Re posts #55 and #56: Right on the money. Both!

One can use one’s “virtues” as a club to quench the smouldering wick and break the bruised reed.
 
To indome:

…But, I am asking myself the simple question: are you worth this womans love? My first thought is this: you are who you are and she is whom she is. You cannot help but feel hurt… and feelings have their own right. But do realise that your hurt can be boiled down to a few lines that might not look very nice:
You are telling her: You are worth loving only in as much as you can be a part of my romantic dream. Put in other words again: **My ideal of a pure woman in my weddingnight-bed is more alive than my love for you. **

Can you see my point here? Can you see that your romantic ideals about wedding night comes out and shows your real priority and where this young woman fits in. Do end it off and give her this piece of writing as an explanation if you want. Being in her own shoes I know and swear that if she feels anything like I do when considering her earlier falls, there is no pleasure left, no comparison, no joy, no memory that has been allowed to be invested in something good, but all of it has been buried under ten layers of soil… soil called regret. As I see you and her standing in front of each other I see only two sinners, one who knows her weakness but who is ready to wholly and lovingly give herself to you and not look back, and the other, who knows not his weakness, who, might never having been tempted tells himself that he is not a sinner, and who contemplates and loves his ideals about one night more than the sister infront of him.
At first I was tempted to say that this was too harsh, but upon really reading it I find it right on the money. 👍 Excellent post!

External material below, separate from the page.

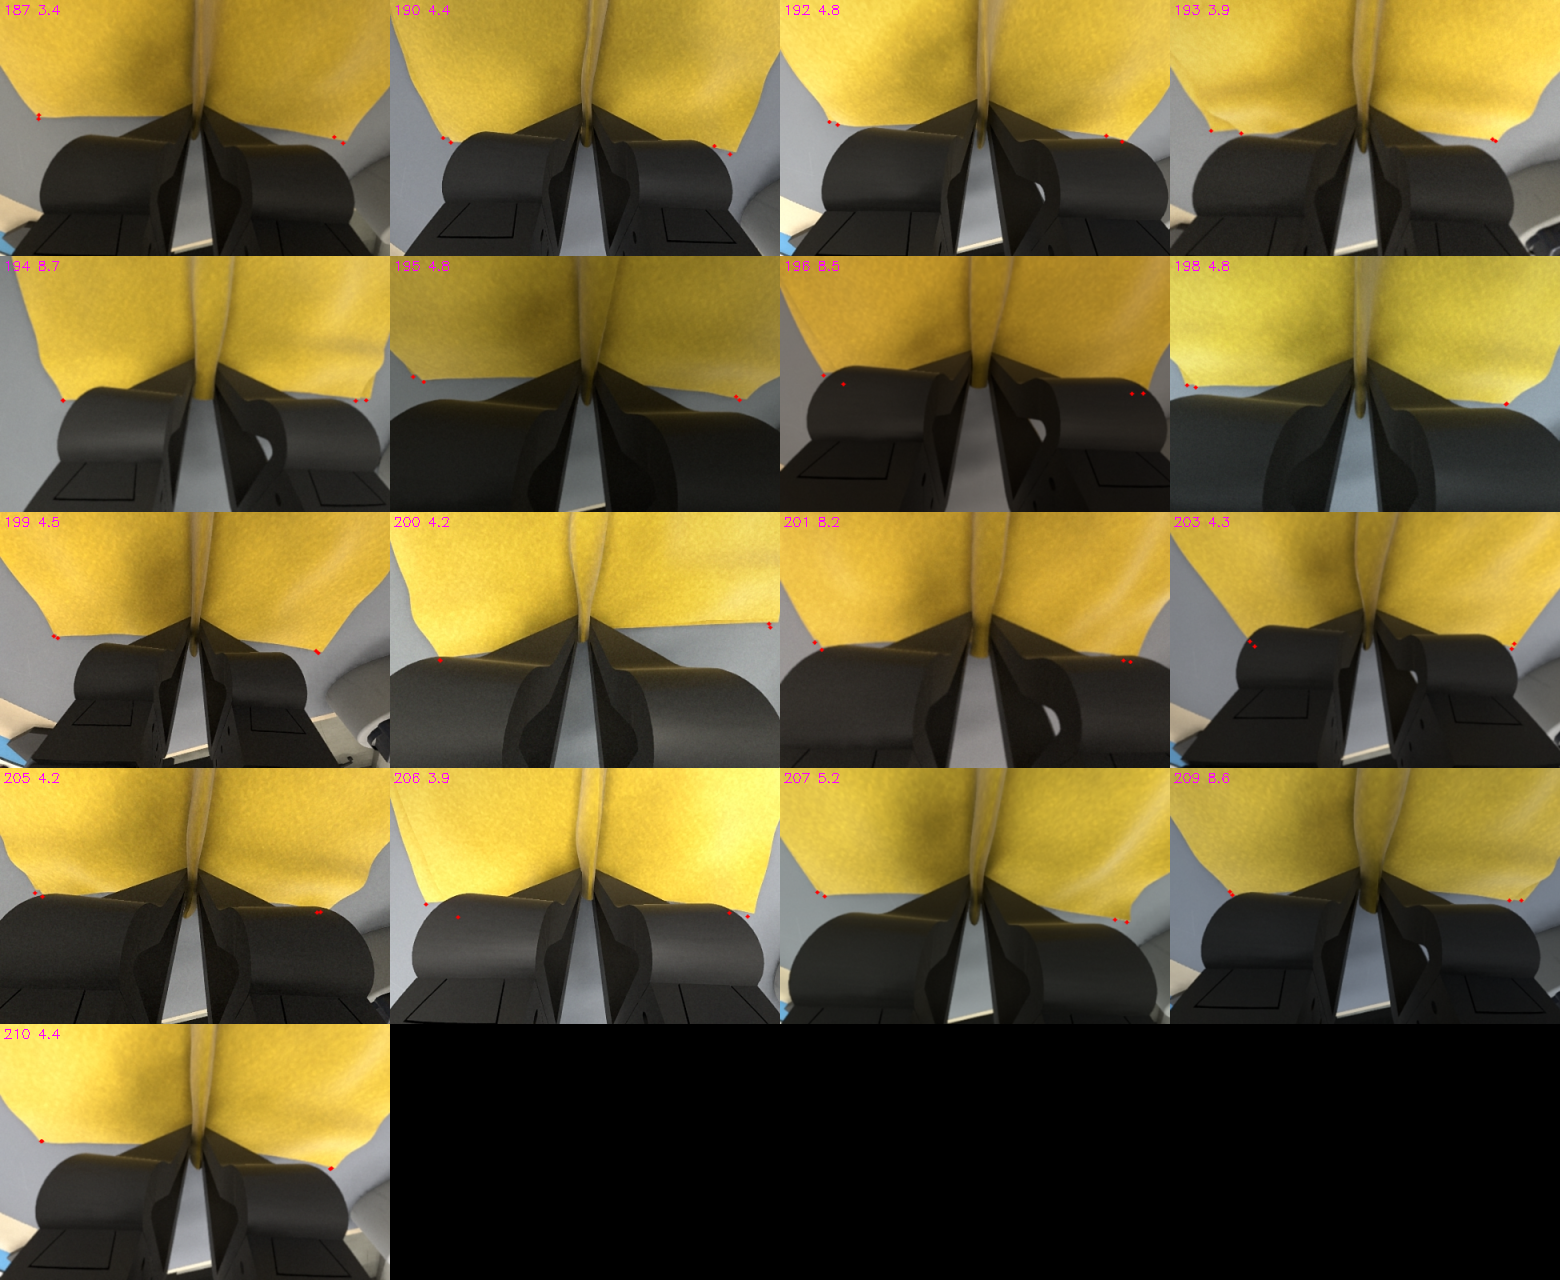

Many people have asked how I, as a Catholic, was willing to wait and see if my now husband was worth the wait for a Decree of Nullity. He was an Evangelical-married-divorced, fornicator, when I met him. Gee, here I was “just” a fornicator.

He is now a Catholic, and a 3rd degree Knight of Columbus who gives talks with me on the beauty of marital chastity through NFP.

Worth the wait when he had “so much” to overcome? You betcha! I thank God every day that He sent me a man who was so open to my shortcomings.